Background information
- Origin: Nashville, Tennessee, U.S.
- Genres: Alternative rock; post-grunge; hard rock; post-hardcore (early); emo (early);
- Years active: 2005–2015; 2018–present;
- Labels: Silent Majority Group; Thermal; Imagen; Independent Label Group;
- Members: Kenneth Nixon; Jonathan Stoye; Nic Brooks;
- Past members: Brandon Wootten; Chris Vest; Tim Huskinson; Luke McDuffee; Ryan Belcher; Shad Teems;
- Website: framinghanley.com

= Framing Hanley =

American rock band

Framing Hanley is an American rock band formed in Nashville, Tennessee in 2005. They released their first studio album in August 2007, titled The Moment.

Their sound has been described as "emo-tinged modern rock" by AllMusic.

== History ==
=== Formation and The Moment (2005–2009) ===
Lead singer & songwriter Kenneth Nixon, guitarists Tim Huskinson and Brandon Wooten, bassist Luke McDuffee and drummer Chris Vest came together to form Framing Hanley and quickly gained a large following in Nashville. First formed in 2005 (Under the name Embers Fade), the band posted some demos of their songs on the band's Myspace page. During this time, they played a style that was described as "a blend of post-grunge and stylish hard hard rock" by AllMusic. In November 2006, these demos were discovered by Brett Hestla, former Creed bassist and frontman of Dark New Day. Hestla helped the young Nashville based quintet record a 2-song demo in his Florida studio which he showed to Jeff Hanson (Creed, Sevendust, Paramore) and his record label Silent Majority Group. In an interview with HitQuarters Hanson said he "flipped out" when he heard the song "Hear Me Now" and decided immediately he wanted to sign them. The following day he went to see the band play in Nashville and claims that in his rush to secure the band's signatures he wrote up their deal on a napkin. Hanson became not only their label boss but also their manager, says the band.

In June 2008, Tim left the band due to recurring back problems and to pursue other endeavors in his life. He was replaced by a friend of the band, guitarist Ryan Belcher. This was originally a temporary arrangement but Ryan soon became a permanent member of the band.

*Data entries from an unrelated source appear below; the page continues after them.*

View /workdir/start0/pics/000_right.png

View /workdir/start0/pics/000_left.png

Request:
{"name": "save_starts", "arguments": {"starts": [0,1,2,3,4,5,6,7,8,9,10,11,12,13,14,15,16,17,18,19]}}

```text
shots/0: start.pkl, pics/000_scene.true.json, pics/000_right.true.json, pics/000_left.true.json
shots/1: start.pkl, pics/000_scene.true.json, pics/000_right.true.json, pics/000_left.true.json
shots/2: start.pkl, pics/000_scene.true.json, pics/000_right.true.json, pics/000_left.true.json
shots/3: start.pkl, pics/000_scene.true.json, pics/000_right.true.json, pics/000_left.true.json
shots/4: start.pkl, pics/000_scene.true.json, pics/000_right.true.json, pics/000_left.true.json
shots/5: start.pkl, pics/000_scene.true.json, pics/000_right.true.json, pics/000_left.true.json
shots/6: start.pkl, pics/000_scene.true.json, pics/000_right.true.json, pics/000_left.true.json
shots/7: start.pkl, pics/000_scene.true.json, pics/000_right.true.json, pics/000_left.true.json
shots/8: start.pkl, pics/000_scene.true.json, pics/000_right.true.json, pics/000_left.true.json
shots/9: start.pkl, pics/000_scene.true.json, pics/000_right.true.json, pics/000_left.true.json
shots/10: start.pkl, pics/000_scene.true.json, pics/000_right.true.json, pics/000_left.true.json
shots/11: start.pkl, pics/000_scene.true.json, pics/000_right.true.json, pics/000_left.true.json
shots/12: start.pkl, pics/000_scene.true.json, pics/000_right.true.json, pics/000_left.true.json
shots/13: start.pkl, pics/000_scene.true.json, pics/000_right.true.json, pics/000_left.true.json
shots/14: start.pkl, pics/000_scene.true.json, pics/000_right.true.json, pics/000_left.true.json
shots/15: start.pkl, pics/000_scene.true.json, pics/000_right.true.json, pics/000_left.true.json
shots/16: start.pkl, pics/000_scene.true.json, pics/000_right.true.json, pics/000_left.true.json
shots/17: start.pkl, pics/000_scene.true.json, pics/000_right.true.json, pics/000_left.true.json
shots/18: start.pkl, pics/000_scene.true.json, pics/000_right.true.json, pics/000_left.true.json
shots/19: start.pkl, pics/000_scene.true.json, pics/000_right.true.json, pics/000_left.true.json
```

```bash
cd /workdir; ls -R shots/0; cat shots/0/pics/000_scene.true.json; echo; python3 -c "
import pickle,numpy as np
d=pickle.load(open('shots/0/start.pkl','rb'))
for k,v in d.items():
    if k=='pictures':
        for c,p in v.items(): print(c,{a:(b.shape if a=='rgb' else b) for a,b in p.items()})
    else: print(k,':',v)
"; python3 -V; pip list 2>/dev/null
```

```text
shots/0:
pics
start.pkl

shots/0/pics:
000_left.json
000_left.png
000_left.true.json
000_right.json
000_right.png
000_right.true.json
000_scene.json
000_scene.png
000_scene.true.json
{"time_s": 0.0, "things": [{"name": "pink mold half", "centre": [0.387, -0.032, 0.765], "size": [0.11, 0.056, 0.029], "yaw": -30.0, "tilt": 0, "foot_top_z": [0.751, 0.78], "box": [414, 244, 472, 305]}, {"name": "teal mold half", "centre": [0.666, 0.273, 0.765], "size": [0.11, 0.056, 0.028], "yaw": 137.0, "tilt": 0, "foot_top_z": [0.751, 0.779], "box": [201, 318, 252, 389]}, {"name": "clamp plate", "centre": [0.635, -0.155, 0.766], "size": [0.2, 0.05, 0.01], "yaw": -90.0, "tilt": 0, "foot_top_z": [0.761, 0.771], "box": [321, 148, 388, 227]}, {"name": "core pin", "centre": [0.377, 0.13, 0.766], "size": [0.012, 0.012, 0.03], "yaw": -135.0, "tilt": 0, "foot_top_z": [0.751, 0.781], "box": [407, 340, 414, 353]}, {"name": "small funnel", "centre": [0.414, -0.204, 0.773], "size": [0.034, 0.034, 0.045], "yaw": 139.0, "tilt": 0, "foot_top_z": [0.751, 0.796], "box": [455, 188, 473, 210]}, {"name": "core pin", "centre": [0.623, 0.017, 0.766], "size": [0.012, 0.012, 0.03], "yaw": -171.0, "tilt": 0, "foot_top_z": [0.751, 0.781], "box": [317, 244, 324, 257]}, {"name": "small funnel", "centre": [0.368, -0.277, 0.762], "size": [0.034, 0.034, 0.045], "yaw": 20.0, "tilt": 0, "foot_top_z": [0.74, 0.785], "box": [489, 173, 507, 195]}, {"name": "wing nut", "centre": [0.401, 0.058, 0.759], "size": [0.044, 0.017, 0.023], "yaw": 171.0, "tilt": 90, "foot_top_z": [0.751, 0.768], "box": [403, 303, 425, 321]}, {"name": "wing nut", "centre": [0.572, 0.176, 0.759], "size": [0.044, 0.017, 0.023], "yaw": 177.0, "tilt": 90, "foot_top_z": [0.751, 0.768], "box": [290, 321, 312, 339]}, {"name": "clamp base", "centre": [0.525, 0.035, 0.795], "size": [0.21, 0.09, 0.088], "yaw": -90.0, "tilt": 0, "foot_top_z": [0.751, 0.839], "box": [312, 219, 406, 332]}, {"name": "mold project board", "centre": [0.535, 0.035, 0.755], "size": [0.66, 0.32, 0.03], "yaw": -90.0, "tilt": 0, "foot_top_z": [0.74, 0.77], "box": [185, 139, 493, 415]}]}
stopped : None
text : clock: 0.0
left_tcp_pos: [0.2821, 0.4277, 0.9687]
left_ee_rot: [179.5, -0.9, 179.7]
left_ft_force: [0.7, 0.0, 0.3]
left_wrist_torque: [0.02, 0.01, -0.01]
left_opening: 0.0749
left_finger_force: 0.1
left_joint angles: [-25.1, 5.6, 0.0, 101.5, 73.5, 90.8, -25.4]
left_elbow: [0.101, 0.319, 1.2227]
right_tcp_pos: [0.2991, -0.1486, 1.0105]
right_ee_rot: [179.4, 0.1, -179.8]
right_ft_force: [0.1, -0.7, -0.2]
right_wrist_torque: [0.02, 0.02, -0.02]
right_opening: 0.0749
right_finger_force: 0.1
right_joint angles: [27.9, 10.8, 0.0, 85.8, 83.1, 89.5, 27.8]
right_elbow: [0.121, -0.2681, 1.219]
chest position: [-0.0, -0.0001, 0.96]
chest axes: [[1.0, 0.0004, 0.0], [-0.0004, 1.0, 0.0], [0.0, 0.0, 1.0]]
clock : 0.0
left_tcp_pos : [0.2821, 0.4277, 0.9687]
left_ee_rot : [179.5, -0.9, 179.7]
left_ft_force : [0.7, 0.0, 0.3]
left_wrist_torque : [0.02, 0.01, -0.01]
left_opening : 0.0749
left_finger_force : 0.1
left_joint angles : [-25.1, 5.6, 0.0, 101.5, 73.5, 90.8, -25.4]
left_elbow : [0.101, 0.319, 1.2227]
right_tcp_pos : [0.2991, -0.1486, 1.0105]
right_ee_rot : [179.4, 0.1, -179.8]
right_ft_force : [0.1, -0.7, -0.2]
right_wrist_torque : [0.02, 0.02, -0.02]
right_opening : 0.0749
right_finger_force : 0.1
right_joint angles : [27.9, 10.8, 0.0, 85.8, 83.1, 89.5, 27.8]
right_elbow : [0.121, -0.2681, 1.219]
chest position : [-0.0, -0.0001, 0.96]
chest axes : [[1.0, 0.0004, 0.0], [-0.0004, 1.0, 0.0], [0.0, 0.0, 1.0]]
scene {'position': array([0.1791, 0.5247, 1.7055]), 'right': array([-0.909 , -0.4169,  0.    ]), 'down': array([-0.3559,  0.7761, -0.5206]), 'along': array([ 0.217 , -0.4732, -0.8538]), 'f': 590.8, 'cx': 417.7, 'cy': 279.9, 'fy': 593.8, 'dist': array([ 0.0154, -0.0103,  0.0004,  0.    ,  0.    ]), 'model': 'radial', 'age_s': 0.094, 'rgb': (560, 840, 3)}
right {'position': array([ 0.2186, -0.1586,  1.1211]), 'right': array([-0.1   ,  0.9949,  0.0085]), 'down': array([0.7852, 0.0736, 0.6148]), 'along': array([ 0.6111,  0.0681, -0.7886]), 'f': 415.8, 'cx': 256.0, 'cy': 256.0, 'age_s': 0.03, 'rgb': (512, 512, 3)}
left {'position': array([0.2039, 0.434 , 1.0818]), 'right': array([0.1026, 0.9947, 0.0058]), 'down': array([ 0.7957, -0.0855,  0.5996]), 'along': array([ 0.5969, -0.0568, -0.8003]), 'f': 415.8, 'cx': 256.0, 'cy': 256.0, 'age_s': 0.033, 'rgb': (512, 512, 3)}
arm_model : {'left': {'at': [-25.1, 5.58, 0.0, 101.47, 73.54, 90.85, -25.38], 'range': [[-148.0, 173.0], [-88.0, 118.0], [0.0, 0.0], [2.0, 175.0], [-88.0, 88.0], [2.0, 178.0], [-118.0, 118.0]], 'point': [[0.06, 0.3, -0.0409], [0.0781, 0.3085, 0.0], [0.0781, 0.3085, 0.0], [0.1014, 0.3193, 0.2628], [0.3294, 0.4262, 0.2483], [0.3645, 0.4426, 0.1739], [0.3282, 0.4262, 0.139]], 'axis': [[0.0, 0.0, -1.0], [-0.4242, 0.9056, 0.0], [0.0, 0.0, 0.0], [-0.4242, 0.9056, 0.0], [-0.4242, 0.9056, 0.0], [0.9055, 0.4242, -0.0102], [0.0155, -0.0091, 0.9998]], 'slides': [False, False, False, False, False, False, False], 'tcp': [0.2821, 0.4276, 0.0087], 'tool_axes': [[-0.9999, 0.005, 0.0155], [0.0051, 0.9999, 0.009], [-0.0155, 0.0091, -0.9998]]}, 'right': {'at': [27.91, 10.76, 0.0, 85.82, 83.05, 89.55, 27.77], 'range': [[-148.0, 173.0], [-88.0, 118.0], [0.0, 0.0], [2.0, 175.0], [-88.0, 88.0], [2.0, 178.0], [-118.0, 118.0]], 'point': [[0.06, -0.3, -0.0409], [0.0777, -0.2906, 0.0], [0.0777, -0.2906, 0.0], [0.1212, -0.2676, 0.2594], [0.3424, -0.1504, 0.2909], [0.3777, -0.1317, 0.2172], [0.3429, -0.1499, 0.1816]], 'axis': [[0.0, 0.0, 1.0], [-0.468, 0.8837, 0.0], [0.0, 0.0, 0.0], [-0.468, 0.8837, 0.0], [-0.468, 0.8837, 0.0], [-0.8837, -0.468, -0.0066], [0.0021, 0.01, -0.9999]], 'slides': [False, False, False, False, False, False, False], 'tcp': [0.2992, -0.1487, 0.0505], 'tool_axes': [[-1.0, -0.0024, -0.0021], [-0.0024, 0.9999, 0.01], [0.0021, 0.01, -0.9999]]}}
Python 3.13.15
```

=== A Promise to Burn (2009–2011) ===
In early November 2009, Framing Hanley entered the studio to start working on the sophomore record, A Promise to Burn. In an interview with alternativeaddiction.com, lead singer Kenneth Nixon stated that "The album tells a story that a lot of us have been through, where you have to have everything taken away from you before you can be humbled and know how lucky you are, it's sad that it's like that, but it's true in a lot of people's cases." Nixon says the band has a lot to prove with the new album, foremost that the band is more than just 'that rock band that covered Lil Wayne's song "Lollipop". "Three years later when one song that they are remembering you for is a cover song, it kinda leaves a bad taste in your mouth", said Nixon. "That song did a lot of things for our band, but it was really just something that we were doing for fun." Nixon says the band was discouraged when the band re-released their debut single "Hear Me Now" following the success of "Lollipop" and saw very little response. "It leaves us with something to prove on this record. We are not just a band that covers songs, we want to prove we are a band that writes rock songs that we care about, and that is what we did with this record", says the band.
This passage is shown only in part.